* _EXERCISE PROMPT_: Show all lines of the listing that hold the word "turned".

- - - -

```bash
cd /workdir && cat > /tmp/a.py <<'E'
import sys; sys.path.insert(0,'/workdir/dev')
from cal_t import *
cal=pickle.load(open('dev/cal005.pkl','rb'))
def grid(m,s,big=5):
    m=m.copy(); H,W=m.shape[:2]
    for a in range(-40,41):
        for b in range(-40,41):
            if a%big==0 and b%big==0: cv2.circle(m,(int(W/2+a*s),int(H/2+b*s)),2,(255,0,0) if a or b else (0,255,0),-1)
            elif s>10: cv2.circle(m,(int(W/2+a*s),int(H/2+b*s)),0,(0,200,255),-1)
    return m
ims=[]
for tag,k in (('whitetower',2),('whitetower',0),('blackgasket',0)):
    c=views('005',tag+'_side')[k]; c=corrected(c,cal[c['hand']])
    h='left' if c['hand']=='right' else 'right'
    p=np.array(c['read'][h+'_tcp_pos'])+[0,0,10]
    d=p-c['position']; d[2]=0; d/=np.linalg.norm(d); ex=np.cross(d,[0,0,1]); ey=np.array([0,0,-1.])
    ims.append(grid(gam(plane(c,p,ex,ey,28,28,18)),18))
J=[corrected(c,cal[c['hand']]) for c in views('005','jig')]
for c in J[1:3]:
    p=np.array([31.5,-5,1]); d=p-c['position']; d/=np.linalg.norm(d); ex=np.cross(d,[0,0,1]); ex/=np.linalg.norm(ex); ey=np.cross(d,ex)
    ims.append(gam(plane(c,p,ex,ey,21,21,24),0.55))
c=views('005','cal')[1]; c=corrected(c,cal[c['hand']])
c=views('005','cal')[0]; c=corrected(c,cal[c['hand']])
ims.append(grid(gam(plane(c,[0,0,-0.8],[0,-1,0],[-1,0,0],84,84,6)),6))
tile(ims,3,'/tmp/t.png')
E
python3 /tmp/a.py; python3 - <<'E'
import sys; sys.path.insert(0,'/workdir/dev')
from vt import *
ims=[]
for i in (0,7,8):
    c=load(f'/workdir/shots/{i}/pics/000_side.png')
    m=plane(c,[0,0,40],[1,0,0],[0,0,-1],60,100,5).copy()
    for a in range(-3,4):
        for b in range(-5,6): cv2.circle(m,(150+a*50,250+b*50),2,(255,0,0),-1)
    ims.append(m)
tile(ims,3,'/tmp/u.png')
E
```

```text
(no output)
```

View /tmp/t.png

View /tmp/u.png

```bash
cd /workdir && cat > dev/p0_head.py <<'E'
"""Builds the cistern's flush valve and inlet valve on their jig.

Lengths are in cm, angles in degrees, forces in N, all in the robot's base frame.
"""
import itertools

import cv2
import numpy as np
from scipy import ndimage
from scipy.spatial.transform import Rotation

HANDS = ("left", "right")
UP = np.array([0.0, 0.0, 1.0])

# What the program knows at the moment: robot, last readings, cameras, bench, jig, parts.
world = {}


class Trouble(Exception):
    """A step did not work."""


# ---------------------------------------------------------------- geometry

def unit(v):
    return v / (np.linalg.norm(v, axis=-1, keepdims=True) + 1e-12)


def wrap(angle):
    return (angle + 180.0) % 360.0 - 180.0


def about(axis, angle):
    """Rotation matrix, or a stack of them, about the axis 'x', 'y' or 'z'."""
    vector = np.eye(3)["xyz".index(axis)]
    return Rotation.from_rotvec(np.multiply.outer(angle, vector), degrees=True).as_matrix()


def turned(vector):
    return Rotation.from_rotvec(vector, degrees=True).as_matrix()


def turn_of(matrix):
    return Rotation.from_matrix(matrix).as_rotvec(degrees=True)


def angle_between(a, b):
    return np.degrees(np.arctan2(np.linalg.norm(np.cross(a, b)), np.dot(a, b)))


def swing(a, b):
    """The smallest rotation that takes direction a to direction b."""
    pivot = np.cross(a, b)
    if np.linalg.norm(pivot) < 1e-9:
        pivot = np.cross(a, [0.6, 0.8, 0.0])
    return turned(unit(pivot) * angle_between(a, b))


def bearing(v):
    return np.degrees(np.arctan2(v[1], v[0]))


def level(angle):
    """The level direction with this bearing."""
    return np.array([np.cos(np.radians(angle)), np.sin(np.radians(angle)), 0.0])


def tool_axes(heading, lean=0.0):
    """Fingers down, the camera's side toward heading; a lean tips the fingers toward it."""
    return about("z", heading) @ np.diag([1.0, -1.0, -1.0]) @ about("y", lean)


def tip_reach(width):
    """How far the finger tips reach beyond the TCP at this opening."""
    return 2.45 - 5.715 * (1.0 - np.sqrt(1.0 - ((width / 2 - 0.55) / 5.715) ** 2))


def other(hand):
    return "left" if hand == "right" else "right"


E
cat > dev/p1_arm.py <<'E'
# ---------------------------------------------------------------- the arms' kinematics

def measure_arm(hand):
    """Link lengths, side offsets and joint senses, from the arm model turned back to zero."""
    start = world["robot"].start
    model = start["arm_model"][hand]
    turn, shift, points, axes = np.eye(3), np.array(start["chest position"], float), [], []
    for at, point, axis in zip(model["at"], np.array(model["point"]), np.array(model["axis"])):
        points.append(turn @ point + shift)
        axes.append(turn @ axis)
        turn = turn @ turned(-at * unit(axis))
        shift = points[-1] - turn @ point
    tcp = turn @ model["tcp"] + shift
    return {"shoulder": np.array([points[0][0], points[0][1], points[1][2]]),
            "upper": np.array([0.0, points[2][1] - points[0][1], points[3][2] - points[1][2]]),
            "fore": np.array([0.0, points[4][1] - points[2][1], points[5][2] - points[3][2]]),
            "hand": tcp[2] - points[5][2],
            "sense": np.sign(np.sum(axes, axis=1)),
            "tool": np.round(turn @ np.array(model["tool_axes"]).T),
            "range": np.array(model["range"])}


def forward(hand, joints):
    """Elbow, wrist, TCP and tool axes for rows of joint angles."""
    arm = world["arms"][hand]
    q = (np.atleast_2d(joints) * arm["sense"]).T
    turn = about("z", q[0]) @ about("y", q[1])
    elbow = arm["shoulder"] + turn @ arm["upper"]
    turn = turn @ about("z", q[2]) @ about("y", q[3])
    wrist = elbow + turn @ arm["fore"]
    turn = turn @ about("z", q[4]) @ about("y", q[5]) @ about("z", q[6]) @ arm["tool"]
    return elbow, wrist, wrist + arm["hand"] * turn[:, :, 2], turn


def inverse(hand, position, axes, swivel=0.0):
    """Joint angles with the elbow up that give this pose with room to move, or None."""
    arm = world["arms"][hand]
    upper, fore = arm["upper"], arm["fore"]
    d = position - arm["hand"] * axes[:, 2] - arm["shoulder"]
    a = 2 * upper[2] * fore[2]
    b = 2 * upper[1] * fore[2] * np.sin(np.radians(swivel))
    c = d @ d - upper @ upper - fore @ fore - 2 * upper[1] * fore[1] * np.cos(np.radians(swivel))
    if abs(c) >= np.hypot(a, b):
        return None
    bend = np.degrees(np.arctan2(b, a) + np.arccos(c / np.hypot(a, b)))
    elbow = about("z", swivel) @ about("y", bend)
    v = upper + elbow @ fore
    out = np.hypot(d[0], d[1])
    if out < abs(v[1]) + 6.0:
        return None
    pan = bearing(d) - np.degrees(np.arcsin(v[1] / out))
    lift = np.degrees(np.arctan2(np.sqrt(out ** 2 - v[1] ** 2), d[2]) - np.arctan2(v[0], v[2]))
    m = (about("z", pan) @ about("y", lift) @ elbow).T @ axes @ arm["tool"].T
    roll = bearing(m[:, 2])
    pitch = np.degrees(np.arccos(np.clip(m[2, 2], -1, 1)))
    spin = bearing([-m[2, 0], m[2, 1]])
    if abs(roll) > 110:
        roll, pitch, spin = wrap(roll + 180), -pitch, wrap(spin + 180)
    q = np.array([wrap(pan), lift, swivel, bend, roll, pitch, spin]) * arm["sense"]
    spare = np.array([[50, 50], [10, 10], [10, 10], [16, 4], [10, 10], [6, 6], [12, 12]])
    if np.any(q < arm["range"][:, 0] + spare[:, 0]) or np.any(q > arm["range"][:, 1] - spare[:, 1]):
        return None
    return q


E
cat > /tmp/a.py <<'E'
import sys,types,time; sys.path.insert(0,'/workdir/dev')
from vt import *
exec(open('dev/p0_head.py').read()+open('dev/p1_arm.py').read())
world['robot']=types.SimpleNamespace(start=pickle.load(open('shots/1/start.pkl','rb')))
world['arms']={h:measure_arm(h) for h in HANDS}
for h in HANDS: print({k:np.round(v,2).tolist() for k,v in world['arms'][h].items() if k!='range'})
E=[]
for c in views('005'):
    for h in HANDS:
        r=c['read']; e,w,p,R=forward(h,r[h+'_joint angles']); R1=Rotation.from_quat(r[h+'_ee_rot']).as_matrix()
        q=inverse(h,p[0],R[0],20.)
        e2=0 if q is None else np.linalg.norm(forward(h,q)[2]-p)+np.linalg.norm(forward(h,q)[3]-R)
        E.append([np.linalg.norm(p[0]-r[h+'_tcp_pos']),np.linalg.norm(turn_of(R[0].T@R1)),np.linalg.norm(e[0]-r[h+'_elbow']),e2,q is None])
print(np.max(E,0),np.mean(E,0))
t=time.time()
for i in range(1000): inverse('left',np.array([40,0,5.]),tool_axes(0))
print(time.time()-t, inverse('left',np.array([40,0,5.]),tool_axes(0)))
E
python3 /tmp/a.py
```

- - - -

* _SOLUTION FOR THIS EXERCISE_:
def turned(vector):
    return turned(unit(pivot) * angle_between(a, b))
    """Link lengths, side offsets and joint senses, from the arm model turned back to zero."""
        turn = turn @ turned(-at * unit(axis))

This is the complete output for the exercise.